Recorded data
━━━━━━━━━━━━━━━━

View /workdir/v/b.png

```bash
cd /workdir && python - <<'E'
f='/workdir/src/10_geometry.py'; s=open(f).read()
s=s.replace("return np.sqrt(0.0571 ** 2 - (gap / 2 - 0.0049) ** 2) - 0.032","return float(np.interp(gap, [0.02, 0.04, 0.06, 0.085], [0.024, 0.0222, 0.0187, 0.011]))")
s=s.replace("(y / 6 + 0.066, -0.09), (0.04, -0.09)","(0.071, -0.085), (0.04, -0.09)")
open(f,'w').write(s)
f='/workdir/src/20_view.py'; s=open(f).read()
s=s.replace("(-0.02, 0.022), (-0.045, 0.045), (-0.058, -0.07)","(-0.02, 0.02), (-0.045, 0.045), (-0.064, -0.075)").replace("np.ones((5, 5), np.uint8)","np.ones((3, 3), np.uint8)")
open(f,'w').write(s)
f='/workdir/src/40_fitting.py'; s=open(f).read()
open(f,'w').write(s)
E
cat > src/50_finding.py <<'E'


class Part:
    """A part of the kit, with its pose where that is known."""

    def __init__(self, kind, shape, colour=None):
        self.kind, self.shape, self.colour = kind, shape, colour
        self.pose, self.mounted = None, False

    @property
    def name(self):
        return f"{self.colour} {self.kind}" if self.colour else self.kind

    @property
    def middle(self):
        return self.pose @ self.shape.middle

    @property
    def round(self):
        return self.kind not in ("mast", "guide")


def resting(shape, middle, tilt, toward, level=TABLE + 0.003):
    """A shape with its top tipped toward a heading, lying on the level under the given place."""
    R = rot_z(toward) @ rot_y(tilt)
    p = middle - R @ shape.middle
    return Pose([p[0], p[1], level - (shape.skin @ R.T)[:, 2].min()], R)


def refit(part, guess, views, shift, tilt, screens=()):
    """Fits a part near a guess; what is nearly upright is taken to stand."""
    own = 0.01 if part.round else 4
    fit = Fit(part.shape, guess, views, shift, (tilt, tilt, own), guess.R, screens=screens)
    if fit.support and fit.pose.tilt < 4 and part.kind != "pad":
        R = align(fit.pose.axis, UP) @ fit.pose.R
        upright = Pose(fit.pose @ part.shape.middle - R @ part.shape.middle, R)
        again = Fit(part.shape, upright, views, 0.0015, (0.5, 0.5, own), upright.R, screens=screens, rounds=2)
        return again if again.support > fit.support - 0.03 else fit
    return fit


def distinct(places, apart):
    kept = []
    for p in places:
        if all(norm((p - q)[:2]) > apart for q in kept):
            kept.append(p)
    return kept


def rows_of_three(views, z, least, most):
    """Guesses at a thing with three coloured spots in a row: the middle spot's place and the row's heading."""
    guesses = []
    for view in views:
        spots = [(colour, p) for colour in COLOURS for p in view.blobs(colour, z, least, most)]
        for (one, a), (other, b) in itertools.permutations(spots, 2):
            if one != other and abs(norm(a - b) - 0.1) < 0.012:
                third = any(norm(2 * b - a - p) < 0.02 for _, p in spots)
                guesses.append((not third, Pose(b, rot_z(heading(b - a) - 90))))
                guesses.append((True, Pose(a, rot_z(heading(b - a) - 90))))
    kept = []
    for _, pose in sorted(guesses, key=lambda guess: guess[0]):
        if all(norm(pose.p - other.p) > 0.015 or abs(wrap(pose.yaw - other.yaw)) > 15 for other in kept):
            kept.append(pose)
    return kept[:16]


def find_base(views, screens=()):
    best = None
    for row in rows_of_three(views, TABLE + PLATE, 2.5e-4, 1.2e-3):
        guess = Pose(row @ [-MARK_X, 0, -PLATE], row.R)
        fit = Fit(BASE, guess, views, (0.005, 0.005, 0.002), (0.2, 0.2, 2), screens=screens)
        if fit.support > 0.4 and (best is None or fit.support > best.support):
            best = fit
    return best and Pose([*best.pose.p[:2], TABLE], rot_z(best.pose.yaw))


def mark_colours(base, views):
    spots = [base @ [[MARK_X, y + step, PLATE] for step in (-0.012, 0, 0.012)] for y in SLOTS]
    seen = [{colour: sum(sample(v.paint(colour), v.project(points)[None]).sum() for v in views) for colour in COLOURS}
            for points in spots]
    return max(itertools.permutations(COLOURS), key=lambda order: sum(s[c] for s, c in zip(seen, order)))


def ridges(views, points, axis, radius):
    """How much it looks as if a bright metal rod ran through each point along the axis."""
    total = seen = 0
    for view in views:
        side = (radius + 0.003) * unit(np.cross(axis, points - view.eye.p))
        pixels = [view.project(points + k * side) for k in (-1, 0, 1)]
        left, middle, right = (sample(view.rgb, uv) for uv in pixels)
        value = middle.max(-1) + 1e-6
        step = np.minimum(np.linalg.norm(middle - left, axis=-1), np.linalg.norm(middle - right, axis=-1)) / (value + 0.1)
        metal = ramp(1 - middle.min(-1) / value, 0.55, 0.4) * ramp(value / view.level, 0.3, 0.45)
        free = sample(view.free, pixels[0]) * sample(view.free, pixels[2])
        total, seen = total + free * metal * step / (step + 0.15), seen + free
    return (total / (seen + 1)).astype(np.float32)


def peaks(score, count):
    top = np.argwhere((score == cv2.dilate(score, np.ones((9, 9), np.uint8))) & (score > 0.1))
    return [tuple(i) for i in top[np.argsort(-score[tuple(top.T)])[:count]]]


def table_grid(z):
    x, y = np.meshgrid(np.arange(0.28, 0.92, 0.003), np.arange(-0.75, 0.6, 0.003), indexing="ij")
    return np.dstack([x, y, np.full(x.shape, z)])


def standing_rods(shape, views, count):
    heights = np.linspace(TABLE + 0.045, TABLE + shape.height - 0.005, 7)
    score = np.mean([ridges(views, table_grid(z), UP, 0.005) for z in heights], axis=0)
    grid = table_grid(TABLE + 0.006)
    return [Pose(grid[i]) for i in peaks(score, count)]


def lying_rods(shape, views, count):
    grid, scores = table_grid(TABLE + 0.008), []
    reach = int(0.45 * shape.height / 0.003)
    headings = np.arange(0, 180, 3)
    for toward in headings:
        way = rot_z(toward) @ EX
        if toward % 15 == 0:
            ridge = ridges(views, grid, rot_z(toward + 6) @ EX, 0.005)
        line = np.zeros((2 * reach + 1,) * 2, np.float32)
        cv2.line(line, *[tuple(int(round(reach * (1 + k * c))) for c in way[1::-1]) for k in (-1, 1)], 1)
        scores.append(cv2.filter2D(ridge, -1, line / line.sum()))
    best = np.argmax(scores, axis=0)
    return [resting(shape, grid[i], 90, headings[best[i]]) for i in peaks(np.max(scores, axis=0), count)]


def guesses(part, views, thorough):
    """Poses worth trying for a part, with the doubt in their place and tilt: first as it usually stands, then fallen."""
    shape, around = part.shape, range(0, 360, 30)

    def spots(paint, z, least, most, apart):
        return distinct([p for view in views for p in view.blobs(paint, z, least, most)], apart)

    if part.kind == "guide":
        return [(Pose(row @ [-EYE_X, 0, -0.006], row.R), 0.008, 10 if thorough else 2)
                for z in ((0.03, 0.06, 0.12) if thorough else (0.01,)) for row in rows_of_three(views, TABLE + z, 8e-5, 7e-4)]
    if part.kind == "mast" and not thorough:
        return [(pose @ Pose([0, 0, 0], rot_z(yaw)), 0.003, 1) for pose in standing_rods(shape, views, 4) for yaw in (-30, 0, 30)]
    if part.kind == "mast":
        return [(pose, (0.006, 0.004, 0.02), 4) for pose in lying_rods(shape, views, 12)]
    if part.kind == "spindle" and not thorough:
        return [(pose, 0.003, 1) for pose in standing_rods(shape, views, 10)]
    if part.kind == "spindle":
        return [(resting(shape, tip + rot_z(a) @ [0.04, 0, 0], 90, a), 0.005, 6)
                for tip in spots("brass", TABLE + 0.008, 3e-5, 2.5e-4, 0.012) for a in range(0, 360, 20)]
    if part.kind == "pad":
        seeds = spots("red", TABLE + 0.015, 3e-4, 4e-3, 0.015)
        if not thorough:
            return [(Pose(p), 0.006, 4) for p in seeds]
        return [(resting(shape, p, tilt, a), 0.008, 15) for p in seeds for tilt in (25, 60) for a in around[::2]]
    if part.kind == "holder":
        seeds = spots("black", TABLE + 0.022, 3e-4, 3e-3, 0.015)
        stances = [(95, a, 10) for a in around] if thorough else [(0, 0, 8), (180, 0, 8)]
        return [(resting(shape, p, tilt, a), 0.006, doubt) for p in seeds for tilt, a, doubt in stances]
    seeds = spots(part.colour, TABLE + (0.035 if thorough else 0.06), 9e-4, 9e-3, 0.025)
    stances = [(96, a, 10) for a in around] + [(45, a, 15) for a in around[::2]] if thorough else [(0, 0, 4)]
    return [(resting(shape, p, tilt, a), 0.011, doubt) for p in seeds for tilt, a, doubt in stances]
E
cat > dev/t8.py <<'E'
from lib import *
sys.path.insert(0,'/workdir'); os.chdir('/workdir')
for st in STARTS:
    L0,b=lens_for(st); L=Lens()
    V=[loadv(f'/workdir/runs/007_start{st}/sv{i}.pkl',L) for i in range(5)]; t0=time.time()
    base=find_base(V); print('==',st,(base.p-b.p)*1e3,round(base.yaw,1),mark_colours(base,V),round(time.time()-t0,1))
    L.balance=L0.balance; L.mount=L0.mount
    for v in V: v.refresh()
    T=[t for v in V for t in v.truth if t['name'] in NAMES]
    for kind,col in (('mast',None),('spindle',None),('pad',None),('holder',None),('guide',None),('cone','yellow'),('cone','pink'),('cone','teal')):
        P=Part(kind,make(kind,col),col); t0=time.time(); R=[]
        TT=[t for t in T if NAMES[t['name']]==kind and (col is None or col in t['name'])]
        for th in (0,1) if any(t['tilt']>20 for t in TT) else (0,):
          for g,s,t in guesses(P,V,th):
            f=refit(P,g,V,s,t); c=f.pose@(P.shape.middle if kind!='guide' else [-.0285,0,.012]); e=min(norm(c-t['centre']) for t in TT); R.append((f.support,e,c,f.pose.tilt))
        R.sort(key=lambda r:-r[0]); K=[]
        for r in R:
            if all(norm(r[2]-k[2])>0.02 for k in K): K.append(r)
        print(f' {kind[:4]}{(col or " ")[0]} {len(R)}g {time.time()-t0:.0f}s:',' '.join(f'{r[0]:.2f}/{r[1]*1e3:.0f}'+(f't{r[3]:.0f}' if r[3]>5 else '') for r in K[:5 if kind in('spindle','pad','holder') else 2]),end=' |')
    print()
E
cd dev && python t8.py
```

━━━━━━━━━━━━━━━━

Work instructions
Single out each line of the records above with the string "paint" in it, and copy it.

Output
    seen = [{colour: sum(sample(v.paint(colour), v.project(points)[None]).sum() for v in views) for colour in COLOURS}
    def spots(paint, z, least, most, apart):
        return distinct([p for view in views for p in view.blobs(paint, z, least, most)], apart)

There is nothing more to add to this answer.